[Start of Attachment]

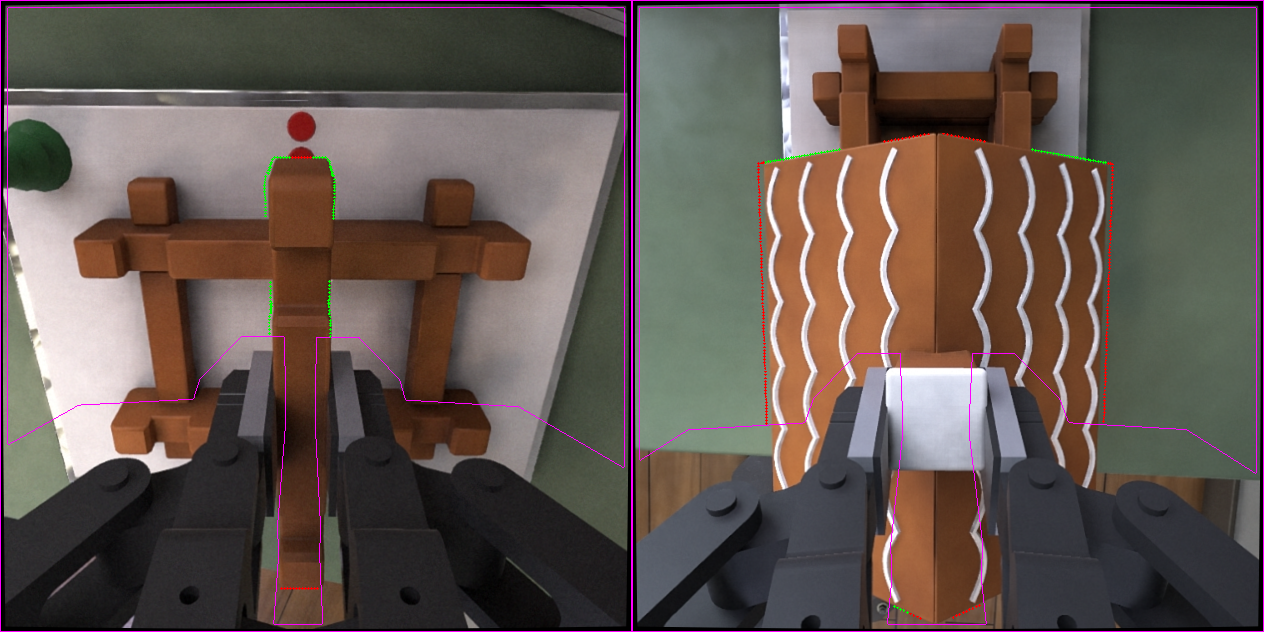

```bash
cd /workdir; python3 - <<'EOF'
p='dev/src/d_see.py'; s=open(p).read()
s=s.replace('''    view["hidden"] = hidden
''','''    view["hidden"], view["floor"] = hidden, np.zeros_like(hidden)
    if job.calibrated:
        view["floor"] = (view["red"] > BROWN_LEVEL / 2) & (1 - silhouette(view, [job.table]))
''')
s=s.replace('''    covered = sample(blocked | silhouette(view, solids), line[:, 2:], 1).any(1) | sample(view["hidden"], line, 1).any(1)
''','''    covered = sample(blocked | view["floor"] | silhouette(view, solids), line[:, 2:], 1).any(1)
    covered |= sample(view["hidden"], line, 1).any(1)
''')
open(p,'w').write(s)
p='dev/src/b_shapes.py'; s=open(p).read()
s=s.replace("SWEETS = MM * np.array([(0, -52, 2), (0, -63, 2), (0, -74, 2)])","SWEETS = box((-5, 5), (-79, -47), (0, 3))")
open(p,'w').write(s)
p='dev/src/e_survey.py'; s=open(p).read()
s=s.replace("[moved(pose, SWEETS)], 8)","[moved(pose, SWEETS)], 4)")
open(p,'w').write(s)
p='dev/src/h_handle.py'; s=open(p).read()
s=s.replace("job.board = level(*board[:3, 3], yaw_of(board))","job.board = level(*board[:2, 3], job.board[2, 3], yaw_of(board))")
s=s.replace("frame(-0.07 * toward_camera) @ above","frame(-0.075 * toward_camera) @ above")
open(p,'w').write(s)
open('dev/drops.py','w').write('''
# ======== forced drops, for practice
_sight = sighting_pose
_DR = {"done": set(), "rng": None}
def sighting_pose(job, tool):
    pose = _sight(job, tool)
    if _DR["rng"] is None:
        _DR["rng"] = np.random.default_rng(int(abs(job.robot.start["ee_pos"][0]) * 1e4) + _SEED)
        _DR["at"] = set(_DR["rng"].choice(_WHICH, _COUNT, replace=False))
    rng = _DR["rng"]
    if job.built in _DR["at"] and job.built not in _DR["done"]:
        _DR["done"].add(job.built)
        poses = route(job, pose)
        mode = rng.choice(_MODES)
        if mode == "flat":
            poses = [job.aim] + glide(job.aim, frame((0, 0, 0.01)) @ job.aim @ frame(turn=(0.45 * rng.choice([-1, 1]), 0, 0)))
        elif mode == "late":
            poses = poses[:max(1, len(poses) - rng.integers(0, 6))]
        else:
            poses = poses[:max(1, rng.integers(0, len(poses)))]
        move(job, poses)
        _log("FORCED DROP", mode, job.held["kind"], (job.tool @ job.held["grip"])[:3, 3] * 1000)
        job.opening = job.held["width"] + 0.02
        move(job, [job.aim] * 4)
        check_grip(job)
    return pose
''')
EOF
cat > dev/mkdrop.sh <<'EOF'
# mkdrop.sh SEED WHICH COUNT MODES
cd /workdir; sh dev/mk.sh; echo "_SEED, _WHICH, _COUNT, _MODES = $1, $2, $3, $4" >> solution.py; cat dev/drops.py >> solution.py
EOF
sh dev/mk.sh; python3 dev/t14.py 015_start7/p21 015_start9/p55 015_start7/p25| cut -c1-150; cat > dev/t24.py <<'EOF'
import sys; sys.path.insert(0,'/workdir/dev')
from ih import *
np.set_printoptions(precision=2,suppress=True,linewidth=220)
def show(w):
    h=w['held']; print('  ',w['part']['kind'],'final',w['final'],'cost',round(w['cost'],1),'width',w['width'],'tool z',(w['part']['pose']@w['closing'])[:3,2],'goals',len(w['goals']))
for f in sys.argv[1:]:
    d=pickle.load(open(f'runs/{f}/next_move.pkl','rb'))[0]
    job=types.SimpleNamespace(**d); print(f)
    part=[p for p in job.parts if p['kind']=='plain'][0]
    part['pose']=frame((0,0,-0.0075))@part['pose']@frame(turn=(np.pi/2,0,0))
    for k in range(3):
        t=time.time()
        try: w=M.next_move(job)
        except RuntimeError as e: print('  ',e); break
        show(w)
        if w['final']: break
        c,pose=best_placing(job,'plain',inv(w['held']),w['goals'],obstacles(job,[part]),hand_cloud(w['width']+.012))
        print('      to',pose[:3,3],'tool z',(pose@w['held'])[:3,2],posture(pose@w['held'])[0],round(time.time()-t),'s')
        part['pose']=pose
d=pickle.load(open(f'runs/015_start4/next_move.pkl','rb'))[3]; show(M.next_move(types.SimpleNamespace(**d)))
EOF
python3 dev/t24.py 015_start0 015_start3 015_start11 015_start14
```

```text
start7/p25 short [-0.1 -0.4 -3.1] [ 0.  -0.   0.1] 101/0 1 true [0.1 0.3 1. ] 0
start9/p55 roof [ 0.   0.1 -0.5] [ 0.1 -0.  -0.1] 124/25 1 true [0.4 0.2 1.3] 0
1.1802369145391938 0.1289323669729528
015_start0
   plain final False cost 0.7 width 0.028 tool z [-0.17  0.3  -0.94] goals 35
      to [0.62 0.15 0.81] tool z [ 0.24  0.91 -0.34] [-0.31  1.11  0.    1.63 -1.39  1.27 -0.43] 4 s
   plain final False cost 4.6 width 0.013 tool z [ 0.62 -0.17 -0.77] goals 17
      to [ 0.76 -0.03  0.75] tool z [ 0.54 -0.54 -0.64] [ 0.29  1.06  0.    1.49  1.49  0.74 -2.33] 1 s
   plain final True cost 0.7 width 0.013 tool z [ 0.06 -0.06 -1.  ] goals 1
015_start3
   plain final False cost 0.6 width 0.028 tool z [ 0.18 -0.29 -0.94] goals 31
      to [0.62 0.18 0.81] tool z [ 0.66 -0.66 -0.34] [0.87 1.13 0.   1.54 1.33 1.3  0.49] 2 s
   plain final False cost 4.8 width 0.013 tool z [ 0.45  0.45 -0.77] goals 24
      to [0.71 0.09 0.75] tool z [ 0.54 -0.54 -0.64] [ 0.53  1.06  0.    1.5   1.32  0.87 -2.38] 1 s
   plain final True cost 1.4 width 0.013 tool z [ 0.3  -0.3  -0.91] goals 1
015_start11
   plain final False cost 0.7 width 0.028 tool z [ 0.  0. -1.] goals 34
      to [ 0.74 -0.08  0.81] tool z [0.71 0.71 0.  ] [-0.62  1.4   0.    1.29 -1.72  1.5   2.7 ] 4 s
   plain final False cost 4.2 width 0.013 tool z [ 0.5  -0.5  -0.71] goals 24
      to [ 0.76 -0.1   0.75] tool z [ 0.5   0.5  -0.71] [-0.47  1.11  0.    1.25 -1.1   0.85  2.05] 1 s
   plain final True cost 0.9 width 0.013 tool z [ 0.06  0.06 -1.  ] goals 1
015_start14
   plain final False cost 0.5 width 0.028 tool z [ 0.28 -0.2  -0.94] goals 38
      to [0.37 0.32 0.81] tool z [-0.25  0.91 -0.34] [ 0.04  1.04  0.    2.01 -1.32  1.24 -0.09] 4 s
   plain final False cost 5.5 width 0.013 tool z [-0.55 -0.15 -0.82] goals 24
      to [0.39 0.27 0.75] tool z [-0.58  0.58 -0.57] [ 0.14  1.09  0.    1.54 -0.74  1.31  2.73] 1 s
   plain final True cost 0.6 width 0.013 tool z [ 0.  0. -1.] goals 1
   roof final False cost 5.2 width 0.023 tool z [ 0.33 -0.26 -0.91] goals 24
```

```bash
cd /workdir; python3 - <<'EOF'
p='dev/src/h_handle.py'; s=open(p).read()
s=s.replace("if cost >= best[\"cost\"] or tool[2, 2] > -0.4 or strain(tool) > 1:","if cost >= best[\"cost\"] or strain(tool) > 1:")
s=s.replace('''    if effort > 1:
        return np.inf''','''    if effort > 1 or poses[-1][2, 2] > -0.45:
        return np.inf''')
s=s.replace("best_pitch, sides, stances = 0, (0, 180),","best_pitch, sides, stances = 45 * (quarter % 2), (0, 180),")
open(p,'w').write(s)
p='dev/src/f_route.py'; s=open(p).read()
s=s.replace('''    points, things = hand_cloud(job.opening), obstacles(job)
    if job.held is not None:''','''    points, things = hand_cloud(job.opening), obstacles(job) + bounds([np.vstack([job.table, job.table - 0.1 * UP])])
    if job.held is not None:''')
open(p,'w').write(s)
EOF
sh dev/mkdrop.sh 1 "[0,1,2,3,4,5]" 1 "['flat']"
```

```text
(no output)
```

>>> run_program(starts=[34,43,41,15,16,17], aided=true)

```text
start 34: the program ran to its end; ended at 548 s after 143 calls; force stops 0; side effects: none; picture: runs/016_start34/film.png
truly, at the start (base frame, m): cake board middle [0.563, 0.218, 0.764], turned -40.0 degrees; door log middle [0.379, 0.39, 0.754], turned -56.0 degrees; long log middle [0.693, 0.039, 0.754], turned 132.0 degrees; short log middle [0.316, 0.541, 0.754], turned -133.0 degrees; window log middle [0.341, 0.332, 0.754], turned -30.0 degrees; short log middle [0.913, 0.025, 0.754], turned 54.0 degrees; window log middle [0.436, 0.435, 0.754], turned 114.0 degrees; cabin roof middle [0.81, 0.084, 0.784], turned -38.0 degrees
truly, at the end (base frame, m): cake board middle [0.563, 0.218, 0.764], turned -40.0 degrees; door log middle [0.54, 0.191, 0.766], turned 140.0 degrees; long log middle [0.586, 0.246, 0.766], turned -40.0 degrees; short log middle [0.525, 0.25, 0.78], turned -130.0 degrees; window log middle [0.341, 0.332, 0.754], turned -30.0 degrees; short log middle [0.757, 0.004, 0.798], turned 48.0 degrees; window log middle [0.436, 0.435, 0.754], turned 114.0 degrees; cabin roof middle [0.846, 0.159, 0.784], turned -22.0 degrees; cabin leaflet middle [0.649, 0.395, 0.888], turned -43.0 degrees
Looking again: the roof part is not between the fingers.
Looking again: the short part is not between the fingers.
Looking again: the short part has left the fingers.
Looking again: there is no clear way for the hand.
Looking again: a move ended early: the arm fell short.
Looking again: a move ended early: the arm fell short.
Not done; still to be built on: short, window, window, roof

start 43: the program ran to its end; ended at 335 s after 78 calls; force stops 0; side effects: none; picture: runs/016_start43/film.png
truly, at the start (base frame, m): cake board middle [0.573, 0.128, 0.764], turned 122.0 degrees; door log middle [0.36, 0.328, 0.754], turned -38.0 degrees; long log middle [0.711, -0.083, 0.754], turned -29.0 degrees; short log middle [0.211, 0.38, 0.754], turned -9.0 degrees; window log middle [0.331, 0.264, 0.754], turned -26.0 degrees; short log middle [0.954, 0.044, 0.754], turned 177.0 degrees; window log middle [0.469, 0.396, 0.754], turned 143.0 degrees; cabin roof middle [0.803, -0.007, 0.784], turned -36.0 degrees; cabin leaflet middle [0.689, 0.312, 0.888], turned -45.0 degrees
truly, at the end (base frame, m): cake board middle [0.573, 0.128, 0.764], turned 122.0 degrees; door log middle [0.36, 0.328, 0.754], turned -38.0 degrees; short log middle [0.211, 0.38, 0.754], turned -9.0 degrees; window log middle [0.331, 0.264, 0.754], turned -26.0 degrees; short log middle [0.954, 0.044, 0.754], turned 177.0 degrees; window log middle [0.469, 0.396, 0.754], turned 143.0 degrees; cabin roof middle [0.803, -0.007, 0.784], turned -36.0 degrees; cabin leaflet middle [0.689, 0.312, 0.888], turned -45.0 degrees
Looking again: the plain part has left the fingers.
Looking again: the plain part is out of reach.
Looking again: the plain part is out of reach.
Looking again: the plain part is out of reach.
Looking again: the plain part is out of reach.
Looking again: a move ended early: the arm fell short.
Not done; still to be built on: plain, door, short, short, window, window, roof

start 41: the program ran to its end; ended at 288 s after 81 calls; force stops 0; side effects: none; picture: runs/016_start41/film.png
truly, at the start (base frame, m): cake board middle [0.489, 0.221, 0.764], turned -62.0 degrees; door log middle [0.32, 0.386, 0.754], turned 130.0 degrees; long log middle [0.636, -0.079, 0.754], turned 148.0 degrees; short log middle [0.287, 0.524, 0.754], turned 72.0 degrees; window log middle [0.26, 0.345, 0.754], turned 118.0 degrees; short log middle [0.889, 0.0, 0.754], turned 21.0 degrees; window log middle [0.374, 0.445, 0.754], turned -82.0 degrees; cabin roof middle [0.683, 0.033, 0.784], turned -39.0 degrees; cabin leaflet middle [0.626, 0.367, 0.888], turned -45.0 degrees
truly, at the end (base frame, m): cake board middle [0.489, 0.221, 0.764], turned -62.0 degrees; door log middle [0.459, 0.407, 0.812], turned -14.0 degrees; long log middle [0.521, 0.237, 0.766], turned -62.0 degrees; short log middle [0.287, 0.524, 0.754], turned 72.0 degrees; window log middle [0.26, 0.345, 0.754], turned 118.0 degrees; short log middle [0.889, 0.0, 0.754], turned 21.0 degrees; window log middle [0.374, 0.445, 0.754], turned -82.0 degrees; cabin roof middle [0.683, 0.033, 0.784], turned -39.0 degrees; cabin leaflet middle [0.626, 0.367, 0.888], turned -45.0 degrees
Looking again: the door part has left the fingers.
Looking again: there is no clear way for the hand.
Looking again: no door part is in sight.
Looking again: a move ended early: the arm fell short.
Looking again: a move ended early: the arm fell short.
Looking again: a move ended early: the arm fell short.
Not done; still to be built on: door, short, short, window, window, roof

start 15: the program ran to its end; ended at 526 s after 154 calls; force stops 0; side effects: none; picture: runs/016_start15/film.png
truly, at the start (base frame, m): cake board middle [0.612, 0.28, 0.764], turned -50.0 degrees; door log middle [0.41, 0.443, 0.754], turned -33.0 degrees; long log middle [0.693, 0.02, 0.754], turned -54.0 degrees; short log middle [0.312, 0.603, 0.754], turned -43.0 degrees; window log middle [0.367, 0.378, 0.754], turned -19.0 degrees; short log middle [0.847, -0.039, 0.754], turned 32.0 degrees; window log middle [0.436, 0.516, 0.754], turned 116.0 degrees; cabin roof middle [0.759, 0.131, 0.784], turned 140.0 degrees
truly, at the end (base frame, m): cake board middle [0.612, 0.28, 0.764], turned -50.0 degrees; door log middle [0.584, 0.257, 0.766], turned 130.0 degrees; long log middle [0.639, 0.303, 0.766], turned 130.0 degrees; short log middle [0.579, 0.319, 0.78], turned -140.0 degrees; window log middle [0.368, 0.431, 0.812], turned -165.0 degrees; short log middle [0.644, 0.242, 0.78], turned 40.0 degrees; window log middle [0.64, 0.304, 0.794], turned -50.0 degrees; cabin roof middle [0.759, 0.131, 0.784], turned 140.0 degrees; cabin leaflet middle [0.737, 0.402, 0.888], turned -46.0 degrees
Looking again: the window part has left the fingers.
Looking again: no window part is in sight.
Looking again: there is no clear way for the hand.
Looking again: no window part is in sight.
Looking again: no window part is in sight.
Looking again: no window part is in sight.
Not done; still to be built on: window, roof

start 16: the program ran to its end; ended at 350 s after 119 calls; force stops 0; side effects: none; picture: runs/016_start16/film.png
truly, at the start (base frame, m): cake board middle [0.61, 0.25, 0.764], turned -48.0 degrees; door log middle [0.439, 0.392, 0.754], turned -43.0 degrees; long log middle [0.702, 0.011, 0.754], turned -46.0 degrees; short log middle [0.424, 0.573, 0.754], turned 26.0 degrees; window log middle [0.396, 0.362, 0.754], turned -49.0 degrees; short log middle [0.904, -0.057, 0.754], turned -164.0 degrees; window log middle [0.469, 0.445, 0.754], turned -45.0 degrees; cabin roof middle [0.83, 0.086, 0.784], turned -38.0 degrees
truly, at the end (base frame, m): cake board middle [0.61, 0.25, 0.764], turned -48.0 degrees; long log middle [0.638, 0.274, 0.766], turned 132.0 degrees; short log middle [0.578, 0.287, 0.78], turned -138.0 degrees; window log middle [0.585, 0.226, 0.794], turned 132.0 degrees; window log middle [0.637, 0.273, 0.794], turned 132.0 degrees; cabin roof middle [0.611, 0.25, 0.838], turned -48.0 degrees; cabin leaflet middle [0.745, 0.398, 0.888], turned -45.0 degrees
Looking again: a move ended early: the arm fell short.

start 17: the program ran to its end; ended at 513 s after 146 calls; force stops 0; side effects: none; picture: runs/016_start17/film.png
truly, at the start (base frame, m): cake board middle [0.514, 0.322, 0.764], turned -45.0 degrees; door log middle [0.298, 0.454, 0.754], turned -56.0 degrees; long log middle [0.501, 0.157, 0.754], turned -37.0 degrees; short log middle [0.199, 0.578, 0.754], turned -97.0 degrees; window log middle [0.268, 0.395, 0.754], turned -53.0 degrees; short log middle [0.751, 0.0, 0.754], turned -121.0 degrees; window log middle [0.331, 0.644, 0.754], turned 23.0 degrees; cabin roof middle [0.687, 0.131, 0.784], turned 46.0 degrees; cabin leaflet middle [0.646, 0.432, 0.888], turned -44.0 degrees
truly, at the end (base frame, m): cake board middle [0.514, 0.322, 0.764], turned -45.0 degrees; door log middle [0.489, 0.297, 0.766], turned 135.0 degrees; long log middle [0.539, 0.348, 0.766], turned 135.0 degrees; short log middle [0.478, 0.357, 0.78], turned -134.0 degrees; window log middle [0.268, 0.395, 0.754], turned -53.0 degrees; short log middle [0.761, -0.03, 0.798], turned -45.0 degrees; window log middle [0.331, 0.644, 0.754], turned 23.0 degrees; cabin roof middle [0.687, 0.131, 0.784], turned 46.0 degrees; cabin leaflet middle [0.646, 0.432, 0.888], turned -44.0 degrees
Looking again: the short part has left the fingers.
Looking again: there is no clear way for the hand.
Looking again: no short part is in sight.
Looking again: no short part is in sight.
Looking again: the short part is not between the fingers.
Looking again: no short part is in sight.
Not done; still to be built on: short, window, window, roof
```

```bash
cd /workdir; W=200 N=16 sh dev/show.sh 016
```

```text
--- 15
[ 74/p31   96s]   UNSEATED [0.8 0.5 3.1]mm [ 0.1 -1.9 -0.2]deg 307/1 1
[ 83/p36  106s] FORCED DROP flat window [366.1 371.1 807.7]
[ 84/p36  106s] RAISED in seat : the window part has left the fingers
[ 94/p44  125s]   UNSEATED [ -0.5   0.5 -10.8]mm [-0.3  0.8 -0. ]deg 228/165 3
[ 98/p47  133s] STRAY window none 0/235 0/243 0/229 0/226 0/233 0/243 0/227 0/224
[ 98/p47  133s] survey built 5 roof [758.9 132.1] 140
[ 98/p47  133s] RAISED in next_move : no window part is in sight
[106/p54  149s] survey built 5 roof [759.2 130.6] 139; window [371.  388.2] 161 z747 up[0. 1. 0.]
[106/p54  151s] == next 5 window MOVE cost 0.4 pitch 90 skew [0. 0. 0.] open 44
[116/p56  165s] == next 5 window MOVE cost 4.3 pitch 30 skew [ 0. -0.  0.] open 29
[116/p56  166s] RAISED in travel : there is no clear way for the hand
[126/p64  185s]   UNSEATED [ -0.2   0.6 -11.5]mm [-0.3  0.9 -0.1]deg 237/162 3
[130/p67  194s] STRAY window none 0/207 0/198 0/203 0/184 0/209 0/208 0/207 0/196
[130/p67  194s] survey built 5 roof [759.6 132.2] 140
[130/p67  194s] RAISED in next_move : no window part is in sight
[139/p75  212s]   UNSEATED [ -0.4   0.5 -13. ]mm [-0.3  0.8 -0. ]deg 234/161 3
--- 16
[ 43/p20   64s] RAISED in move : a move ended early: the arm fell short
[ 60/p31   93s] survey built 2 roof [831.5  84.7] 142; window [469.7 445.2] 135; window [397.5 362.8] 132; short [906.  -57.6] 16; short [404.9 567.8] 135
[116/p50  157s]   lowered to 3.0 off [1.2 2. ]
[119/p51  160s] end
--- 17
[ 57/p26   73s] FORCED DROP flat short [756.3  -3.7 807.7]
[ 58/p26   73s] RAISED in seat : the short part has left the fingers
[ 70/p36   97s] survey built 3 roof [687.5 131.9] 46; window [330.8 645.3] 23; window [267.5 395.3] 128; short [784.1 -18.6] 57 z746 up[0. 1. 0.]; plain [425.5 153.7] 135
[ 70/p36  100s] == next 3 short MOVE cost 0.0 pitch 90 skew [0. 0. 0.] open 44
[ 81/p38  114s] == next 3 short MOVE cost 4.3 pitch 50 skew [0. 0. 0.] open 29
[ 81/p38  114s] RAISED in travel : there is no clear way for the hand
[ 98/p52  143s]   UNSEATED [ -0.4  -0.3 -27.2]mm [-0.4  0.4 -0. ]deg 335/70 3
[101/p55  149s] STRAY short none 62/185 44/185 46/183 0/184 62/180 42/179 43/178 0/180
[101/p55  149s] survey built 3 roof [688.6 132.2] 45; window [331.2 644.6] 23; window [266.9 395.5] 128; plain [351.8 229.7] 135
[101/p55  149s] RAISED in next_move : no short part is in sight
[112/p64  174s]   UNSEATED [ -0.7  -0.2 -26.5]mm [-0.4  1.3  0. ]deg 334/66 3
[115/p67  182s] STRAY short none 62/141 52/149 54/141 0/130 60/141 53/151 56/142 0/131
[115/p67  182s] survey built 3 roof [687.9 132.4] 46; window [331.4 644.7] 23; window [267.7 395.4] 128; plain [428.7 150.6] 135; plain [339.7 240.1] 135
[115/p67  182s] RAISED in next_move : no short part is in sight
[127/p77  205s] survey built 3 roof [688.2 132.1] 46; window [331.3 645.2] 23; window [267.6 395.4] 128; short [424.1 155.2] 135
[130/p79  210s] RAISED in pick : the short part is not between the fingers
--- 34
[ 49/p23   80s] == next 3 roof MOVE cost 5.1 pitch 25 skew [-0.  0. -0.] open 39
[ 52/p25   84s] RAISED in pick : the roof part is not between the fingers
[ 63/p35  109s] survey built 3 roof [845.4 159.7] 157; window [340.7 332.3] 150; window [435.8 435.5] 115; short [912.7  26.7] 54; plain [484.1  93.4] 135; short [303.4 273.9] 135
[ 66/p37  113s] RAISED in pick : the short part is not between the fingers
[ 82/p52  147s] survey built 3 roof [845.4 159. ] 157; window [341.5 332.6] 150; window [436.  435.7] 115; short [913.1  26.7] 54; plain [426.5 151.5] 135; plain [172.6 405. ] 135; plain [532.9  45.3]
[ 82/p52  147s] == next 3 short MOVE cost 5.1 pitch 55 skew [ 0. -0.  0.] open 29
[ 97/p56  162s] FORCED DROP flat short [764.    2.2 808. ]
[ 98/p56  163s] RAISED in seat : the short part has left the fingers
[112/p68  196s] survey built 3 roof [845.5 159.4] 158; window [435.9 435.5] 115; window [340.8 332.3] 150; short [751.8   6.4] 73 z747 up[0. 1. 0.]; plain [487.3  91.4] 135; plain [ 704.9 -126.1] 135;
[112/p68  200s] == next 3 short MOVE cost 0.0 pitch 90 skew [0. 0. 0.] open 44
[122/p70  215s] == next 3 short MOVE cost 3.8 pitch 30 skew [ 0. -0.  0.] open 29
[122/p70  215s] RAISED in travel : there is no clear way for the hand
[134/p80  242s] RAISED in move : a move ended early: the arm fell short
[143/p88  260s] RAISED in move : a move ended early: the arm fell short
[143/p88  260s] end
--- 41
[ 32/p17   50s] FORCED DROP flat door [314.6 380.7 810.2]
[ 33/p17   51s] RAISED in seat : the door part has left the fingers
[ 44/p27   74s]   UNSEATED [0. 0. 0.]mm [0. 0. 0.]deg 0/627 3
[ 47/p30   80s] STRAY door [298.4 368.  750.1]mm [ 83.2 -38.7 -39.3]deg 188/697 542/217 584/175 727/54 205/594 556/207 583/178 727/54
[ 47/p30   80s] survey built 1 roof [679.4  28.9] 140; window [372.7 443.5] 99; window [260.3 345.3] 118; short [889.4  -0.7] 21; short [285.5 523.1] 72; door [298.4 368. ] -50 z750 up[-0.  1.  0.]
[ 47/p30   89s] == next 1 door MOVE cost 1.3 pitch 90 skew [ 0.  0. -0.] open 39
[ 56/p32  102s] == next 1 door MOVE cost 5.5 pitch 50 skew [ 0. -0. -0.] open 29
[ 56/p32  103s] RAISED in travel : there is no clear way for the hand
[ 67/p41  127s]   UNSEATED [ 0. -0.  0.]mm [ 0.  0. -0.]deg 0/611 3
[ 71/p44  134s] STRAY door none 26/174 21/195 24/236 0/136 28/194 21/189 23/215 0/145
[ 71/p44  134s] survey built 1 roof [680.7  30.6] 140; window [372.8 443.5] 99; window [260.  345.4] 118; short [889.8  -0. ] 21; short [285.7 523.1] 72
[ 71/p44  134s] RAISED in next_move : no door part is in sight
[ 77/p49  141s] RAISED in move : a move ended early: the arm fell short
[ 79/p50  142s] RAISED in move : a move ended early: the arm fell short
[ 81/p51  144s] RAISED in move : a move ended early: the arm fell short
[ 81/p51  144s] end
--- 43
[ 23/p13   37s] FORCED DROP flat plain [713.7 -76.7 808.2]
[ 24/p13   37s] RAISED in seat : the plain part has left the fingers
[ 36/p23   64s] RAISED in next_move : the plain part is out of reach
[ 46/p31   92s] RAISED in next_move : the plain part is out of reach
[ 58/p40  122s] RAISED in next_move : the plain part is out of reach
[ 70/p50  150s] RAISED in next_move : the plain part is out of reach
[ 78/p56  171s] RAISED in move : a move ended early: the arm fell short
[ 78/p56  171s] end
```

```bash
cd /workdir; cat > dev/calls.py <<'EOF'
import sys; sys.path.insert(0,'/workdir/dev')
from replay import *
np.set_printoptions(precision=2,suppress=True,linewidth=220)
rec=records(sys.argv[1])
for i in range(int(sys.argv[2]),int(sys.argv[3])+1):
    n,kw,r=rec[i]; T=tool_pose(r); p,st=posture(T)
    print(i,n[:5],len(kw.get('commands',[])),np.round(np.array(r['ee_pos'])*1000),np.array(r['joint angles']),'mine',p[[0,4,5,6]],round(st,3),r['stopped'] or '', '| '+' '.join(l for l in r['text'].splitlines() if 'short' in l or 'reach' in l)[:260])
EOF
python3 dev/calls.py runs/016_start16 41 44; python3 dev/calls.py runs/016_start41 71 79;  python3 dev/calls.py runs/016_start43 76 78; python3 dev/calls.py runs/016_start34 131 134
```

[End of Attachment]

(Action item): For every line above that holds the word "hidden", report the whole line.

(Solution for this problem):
s=s.replace('''    view["hidden"] = hidden
''','''    view["hidden"], view["floor"] = hidden, np.zeros_like(hidden)
s=s.replace('''    covered = sample(blocked | silhouette(view, solids), line[:, 2:], 1).any(1) | sample(view["hidden"], line, 1).any(1)
    covered |= sample(view["hidden"], line, 1).any(1)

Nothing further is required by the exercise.